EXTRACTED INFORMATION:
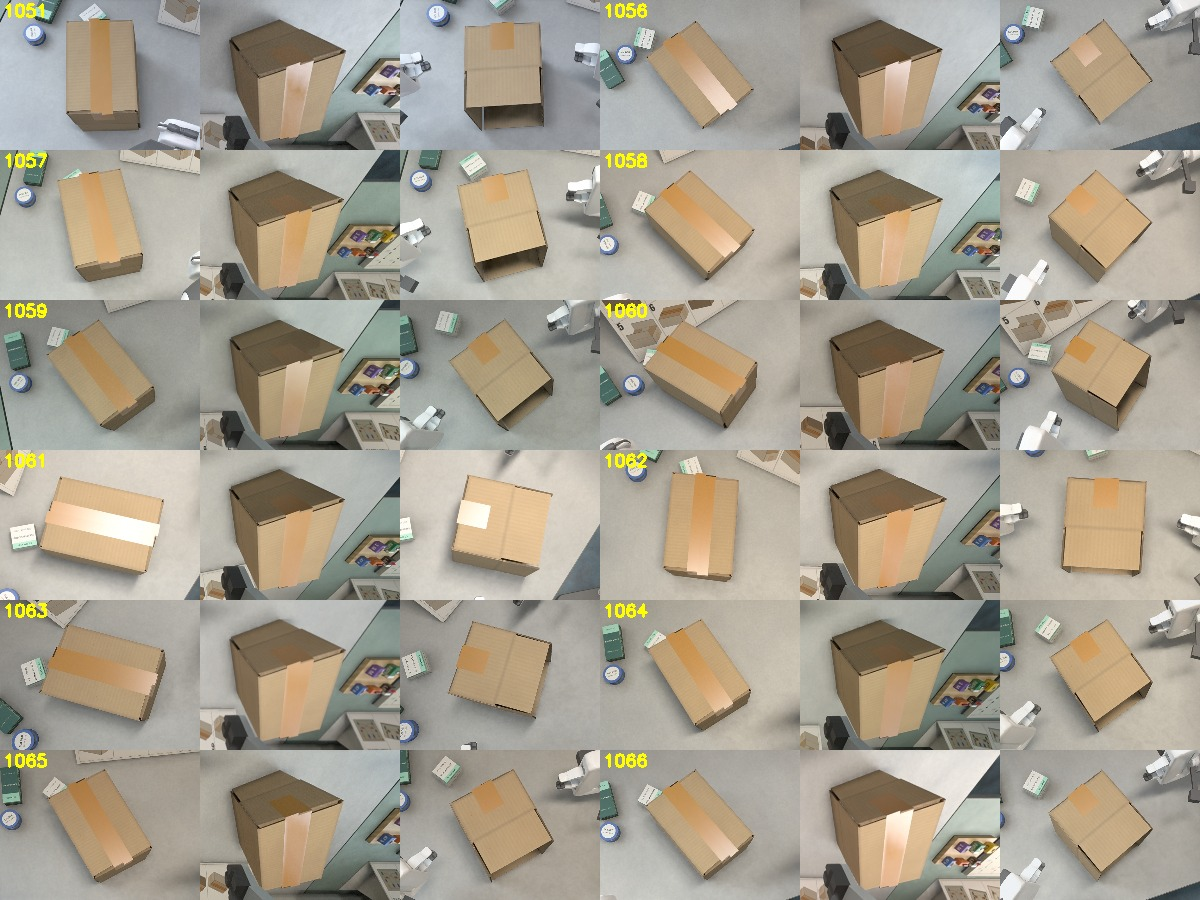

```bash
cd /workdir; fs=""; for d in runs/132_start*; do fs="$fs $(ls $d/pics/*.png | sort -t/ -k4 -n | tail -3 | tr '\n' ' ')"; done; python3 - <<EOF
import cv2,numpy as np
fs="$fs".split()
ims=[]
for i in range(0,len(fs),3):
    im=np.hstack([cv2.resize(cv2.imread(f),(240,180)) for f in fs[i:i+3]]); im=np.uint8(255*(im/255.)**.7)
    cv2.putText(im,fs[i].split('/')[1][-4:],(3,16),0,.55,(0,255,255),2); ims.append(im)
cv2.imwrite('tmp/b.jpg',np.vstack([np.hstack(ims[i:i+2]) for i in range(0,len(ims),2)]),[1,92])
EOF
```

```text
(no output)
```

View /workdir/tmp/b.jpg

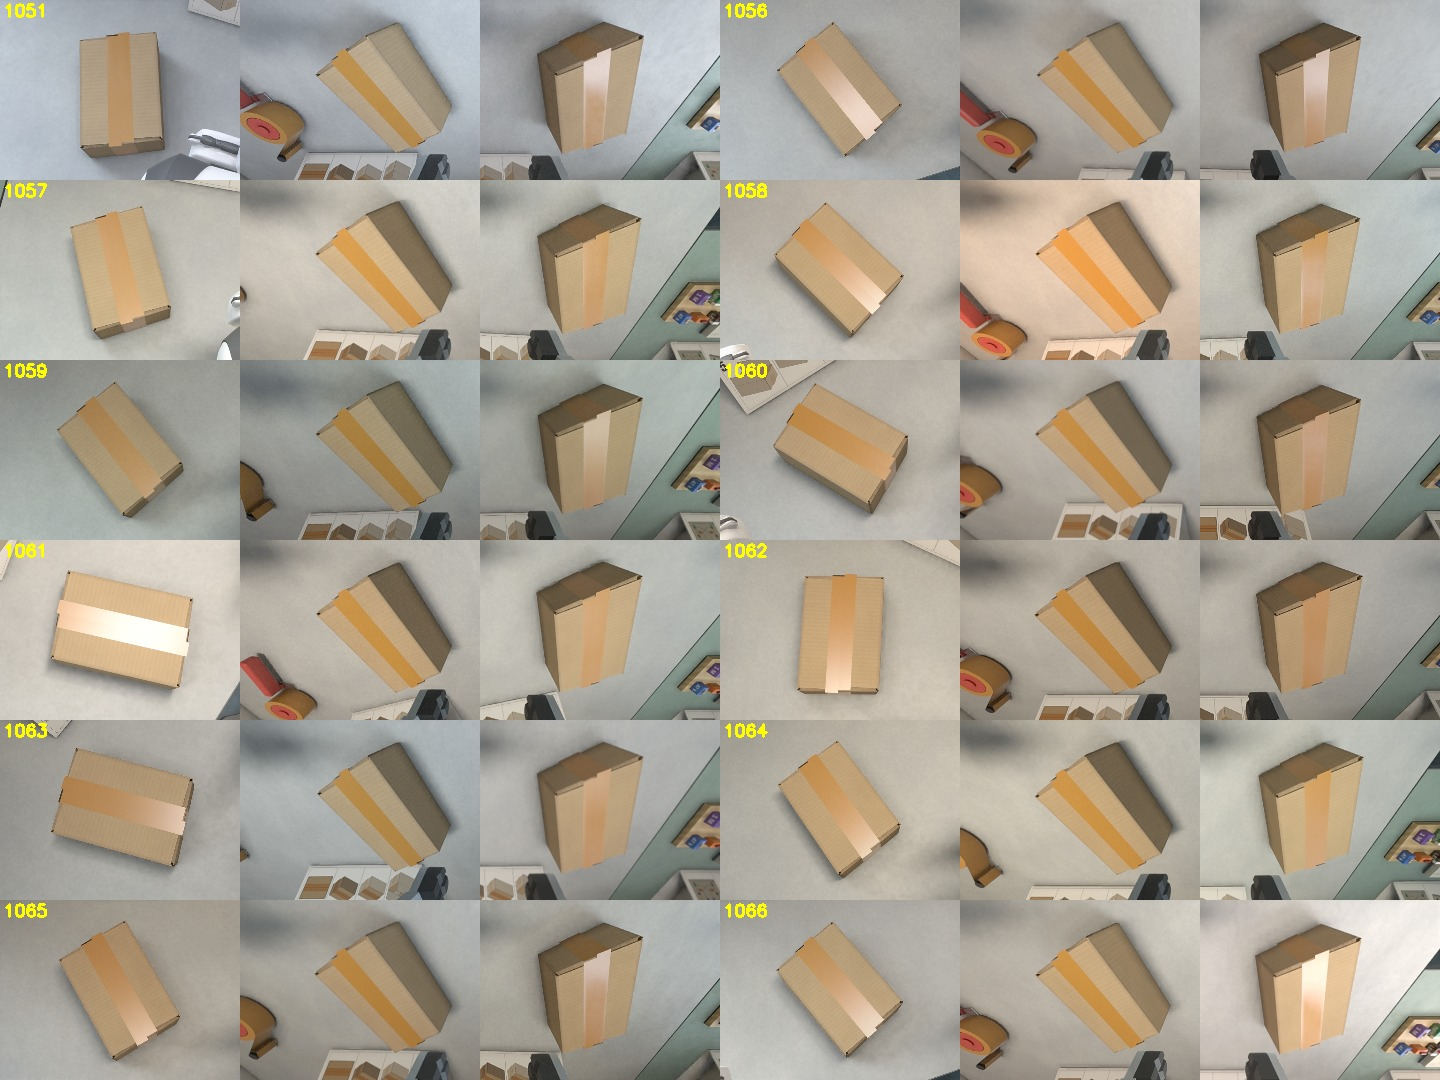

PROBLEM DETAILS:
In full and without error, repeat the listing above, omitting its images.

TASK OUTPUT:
```bash
cd /workdir; fs=""; for d in runs/132_start*; do fs="$fs $(ls $d/pics/*.png | sort -t/ -k4 -n | tail -3 | tr '\n' ' ')"; done; python3 - <<EOF
import cv2,numpy as np
fs="$fs".split()
ims=[]
for i in range(0,len(fs),3):
    im=np.hstack([cv2.resize(cv2.imread(f),(240,180)) for f in fs[i:i+3]]); im=np.uint8(255*(im/255.)**.7)
    cv2.putText(im,fs[i].split('/')[1][-4:],(3,16),0,.55,(0,255,255),2); ims.append(im)
cv2.imwrite('tmp/b.jpg',np.vstack([np.hstack(ims[i:i+2]) for i in range(0,len(ims),2)]),[1,92])
EOF
```

```text
(no output)
```

View /workdir/tmp/b.jpg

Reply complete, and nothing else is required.